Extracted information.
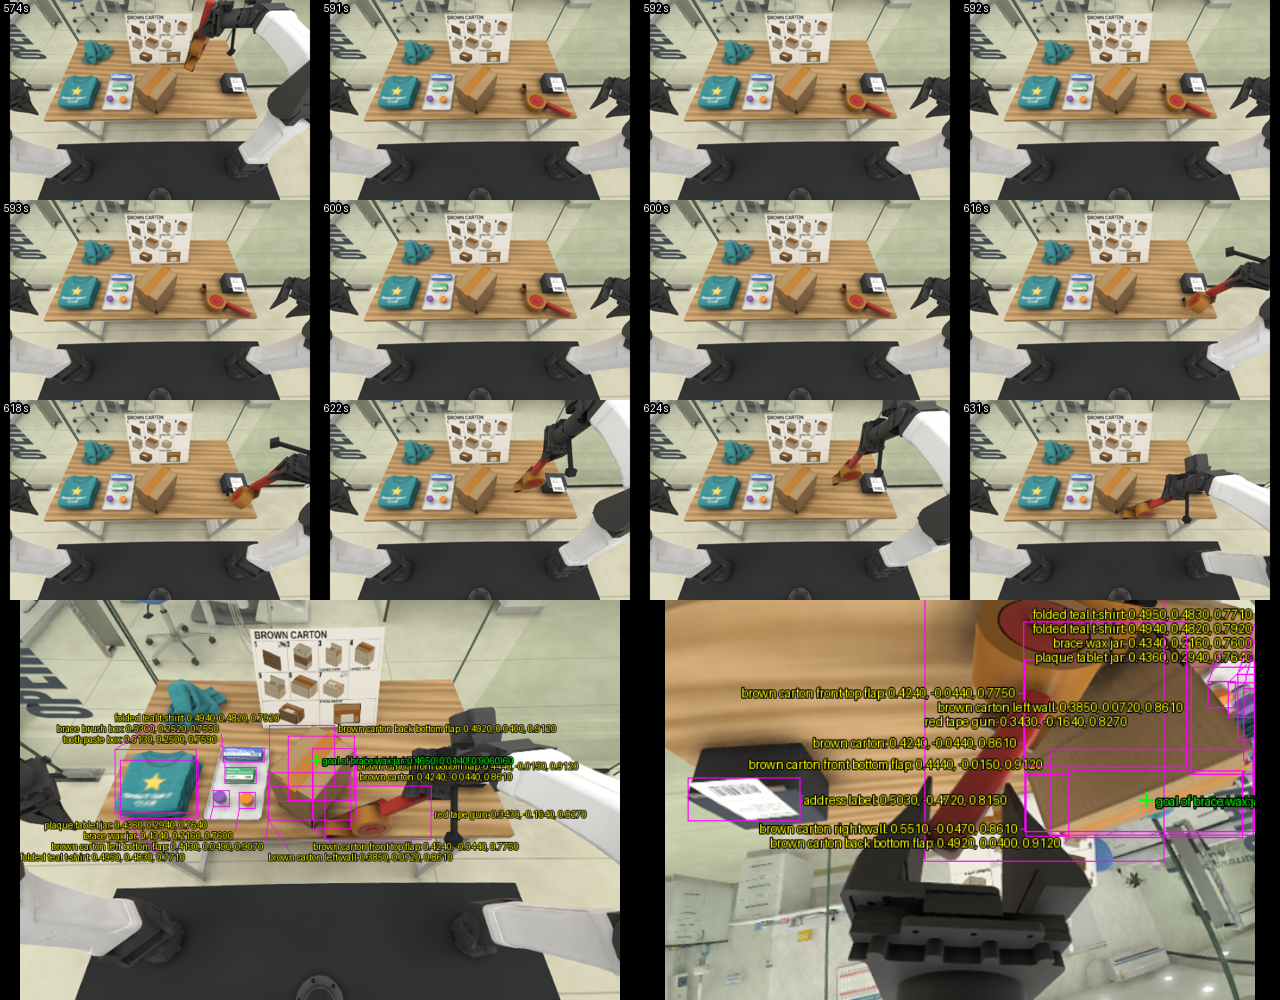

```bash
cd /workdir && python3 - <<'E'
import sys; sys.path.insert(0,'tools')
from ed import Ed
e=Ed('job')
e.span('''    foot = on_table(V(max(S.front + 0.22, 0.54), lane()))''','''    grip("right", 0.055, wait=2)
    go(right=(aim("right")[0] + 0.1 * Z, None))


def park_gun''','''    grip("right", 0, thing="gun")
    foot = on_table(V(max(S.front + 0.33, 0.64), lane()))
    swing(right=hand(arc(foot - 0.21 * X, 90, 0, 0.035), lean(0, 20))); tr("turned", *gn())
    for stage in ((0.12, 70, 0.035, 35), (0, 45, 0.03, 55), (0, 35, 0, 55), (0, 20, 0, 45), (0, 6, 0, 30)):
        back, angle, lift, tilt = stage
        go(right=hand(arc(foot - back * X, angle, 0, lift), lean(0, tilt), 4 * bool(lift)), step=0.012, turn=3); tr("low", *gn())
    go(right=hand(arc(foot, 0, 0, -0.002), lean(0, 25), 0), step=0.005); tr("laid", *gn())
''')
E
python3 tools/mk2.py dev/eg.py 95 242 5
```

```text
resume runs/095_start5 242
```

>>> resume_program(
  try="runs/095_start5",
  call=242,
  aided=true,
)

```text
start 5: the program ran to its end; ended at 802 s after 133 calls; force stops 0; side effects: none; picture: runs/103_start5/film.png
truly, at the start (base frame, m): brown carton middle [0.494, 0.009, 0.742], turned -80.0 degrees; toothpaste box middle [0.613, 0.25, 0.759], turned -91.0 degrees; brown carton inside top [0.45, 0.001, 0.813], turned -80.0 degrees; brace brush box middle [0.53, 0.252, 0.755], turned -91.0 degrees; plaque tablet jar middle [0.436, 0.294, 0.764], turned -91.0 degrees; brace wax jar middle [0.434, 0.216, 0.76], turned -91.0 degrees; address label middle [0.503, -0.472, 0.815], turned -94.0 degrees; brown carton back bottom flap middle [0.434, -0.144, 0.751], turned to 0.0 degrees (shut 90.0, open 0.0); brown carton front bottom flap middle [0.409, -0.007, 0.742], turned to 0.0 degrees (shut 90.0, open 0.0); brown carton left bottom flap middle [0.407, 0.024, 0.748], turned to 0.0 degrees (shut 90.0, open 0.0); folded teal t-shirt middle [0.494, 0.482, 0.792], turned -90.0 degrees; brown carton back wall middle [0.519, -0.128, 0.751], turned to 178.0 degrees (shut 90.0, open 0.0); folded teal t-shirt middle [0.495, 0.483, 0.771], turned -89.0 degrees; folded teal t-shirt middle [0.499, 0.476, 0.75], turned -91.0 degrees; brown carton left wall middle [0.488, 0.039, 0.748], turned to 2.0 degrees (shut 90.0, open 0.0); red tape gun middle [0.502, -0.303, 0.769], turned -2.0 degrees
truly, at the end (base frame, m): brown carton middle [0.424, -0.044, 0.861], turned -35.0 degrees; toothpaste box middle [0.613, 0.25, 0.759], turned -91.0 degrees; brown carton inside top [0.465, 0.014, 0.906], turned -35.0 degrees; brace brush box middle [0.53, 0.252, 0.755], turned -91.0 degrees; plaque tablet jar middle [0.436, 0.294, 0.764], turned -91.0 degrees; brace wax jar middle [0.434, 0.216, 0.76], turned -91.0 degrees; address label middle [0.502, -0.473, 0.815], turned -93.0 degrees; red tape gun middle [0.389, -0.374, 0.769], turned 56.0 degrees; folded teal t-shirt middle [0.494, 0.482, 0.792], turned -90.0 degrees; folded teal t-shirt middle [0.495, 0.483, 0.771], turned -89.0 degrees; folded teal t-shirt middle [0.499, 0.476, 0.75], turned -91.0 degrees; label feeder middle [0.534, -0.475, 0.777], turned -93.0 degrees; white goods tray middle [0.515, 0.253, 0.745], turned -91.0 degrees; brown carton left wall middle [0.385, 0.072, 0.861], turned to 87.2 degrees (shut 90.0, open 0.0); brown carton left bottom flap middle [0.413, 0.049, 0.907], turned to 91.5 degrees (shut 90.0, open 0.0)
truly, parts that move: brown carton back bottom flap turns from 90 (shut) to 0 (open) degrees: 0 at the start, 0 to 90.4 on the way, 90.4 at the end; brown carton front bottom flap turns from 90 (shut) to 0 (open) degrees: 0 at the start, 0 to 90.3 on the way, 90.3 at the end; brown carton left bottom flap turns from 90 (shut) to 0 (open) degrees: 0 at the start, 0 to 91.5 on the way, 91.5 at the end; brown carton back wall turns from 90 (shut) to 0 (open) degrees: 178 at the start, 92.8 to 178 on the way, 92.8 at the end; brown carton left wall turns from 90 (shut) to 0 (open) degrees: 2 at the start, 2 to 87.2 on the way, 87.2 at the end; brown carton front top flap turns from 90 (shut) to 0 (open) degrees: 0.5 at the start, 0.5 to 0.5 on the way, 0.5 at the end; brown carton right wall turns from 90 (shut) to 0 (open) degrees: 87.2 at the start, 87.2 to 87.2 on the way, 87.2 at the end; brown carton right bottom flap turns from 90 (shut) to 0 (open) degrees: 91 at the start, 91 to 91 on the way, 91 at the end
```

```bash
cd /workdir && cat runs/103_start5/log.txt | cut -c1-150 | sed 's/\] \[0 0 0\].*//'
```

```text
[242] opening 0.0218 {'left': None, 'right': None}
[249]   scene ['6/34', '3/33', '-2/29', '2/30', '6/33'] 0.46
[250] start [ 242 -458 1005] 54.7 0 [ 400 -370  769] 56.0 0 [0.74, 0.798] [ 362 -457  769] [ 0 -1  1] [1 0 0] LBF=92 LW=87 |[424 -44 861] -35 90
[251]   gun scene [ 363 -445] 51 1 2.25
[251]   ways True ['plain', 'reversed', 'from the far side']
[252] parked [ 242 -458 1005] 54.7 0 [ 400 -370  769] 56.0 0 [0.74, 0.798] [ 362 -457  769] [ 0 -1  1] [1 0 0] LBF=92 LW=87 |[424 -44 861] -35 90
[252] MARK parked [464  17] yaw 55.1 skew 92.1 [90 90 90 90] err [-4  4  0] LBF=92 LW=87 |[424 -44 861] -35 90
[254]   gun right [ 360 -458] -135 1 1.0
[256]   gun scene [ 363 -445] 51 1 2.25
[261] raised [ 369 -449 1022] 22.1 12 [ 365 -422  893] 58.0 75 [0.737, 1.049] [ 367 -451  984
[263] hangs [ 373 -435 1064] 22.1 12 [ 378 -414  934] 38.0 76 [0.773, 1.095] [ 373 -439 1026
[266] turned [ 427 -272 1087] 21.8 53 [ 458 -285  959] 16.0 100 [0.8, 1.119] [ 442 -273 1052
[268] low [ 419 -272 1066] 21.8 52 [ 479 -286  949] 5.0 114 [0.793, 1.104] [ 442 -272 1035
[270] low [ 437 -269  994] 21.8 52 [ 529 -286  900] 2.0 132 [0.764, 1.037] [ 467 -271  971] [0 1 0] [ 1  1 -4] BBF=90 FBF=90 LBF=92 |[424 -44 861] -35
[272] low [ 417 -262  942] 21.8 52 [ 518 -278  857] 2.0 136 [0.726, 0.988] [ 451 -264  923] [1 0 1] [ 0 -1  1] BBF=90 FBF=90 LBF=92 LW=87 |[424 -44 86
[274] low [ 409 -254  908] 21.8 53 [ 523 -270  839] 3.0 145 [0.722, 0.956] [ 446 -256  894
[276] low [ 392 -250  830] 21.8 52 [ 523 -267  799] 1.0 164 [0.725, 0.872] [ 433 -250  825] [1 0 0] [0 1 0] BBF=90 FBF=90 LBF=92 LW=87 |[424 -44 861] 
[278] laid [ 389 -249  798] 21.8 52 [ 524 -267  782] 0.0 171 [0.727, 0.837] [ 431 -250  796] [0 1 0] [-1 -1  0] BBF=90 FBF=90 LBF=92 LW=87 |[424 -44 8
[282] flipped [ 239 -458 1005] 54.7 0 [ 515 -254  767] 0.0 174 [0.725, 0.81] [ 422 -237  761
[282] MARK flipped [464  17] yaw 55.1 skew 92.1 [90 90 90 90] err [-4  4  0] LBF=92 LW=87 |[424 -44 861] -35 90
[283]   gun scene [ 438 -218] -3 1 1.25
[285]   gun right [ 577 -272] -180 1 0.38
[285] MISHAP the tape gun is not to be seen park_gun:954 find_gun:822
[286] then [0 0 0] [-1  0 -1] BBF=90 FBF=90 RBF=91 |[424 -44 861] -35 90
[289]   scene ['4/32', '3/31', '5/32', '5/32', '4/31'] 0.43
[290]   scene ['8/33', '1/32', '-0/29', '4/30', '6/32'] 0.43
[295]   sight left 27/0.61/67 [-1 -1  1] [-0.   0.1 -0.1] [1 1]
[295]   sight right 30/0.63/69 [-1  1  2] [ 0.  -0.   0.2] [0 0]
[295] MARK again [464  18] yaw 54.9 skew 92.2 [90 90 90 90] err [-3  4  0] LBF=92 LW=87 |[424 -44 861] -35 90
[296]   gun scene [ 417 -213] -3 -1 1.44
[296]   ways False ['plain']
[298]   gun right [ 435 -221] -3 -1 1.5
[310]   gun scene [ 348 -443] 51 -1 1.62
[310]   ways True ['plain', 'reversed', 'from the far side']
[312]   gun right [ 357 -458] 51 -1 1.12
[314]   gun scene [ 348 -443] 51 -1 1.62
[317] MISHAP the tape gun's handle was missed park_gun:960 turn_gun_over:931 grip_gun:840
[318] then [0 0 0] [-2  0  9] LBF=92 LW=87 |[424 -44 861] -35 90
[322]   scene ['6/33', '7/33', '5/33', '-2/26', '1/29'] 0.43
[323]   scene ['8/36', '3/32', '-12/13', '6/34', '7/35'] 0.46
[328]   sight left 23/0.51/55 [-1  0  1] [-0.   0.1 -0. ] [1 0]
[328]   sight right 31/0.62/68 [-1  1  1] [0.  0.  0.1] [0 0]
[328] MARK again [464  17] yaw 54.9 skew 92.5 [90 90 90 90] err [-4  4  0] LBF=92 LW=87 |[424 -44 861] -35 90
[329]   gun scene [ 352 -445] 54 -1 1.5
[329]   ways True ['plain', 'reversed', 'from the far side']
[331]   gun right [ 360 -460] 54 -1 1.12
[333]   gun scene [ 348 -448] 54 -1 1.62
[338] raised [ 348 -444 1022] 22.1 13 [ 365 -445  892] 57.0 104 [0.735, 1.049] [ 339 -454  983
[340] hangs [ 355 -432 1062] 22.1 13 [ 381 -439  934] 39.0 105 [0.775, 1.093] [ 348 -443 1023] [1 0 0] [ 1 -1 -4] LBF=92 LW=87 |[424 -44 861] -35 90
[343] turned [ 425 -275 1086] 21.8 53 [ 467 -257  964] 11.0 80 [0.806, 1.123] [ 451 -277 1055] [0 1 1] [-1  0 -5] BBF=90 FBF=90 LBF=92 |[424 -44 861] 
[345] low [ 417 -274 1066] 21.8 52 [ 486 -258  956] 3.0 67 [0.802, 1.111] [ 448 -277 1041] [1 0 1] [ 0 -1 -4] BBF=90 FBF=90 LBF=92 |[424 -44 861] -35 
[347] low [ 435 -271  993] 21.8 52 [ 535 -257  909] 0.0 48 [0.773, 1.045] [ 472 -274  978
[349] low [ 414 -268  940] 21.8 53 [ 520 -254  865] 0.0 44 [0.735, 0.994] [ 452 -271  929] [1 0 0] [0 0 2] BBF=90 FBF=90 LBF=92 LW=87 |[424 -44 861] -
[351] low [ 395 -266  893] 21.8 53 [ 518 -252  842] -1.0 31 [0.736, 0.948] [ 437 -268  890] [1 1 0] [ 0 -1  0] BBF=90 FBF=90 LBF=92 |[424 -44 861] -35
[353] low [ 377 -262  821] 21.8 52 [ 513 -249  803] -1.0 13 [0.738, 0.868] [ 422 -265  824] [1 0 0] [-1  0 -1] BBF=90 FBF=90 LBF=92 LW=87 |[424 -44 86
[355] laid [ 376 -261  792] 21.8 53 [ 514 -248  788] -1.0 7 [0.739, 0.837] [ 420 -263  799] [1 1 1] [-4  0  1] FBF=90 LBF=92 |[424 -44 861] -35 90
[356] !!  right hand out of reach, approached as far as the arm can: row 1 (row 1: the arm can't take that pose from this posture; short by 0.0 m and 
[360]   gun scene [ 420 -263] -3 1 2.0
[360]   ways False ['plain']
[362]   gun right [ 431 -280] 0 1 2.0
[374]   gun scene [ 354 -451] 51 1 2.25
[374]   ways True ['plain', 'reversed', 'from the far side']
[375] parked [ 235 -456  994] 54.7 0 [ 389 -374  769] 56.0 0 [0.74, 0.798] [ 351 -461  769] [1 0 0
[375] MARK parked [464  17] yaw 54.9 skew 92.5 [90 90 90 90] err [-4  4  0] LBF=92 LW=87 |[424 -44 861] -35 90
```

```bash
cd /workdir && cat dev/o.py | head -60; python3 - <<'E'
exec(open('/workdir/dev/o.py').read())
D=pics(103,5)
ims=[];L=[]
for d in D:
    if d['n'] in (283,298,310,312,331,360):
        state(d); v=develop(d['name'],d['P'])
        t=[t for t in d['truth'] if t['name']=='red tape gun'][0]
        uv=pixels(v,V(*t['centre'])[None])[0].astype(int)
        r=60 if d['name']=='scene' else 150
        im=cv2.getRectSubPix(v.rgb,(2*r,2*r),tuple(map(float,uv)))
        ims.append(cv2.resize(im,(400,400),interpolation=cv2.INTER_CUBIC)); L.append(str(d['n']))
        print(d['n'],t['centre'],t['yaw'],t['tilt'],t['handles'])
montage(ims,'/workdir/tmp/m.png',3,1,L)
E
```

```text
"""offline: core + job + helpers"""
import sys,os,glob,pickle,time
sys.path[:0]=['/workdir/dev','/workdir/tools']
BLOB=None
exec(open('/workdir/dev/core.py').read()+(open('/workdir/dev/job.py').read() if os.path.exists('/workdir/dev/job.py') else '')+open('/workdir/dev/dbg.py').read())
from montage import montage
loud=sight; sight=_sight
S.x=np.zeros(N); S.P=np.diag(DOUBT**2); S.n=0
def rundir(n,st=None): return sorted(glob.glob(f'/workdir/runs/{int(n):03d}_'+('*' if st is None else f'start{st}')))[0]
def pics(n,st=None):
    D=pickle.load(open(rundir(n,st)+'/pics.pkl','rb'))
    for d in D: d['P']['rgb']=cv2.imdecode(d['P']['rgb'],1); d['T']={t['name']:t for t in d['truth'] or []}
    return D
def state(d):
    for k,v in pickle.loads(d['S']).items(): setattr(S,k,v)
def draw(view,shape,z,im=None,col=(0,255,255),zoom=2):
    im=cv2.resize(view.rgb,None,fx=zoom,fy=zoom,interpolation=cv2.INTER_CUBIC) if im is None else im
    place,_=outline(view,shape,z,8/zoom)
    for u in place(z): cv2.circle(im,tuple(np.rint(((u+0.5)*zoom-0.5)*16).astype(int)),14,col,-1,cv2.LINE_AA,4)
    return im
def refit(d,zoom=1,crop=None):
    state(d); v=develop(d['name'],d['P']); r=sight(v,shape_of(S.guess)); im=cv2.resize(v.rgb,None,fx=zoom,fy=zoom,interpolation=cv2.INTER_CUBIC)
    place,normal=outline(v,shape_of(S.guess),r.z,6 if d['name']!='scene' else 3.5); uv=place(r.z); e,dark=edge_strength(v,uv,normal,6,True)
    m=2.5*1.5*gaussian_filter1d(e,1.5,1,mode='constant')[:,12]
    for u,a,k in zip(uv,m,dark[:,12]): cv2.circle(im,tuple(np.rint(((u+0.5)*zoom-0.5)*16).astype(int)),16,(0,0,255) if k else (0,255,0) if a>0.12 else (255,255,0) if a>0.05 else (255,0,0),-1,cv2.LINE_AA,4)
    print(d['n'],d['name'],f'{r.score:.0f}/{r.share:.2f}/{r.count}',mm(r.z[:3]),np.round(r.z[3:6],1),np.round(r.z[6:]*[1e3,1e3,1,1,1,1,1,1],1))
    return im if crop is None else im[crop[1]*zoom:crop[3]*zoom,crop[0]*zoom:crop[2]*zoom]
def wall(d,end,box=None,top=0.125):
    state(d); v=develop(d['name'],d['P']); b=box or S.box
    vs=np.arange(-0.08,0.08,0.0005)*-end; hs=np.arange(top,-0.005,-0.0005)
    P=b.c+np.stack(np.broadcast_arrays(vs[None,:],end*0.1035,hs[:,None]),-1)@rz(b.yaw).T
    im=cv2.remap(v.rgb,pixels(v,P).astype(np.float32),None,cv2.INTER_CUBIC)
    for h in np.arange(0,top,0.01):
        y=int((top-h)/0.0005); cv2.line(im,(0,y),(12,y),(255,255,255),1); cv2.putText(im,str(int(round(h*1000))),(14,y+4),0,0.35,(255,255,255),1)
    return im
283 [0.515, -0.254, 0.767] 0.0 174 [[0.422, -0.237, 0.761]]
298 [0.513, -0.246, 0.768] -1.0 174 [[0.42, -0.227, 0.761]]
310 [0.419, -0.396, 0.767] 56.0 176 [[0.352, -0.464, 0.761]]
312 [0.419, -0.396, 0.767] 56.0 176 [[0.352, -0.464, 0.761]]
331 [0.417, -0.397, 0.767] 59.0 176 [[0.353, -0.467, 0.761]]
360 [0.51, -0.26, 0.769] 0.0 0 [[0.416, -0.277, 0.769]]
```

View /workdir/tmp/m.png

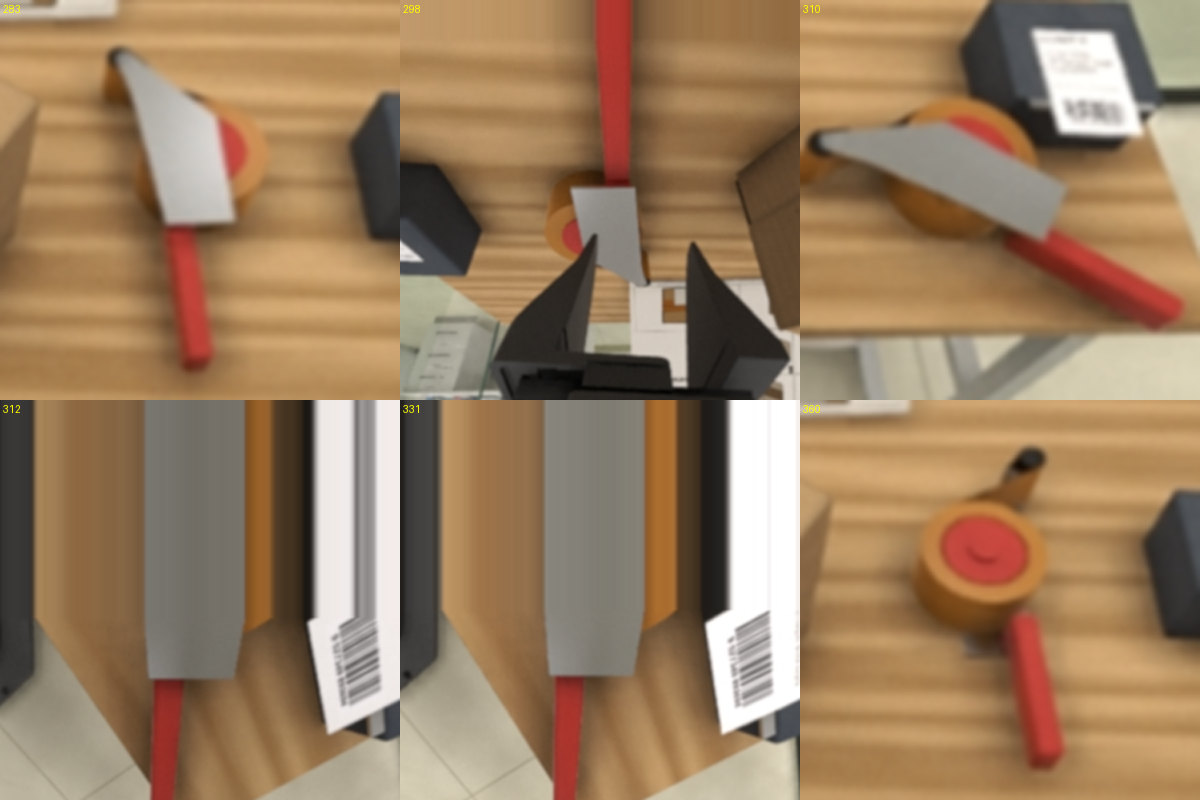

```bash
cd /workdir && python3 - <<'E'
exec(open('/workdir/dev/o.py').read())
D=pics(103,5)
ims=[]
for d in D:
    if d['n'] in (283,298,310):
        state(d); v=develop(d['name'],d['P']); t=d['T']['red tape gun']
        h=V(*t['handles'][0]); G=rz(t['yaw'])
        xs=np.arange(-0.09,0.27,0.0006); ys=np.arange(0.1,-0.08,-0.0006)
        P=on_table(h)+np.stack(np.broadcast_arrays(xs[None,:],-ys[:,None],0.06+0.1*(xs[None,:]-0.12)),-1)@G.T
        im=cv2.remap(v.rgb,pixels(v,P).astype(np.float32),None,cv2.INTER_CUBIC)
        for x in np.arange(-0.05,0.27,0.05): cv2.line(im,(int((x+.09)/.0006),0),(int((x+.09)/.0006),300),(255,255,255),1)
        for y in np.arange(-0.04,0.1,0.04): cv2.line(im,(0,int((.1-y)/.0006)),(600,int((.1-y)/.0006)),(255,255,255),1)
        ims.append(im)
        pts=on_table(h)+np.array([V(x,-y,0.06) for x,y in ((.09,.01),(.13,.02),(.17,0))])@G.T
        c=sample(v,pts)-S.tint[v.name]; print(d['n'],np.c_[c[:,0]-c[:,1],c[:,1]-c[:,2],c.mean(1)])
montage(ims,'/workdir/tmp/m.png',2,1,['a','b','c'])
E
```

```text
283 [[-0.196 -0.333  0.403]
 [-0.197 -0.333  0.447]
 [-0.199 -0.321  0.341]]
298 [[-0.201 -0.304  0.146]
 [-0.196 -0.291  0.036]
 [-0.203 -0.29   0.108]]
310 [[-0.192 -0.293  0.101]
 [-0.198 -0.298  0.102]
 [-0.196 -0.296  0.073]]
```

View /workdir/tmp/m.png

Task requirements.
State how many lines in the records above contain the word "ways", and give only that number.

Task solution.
6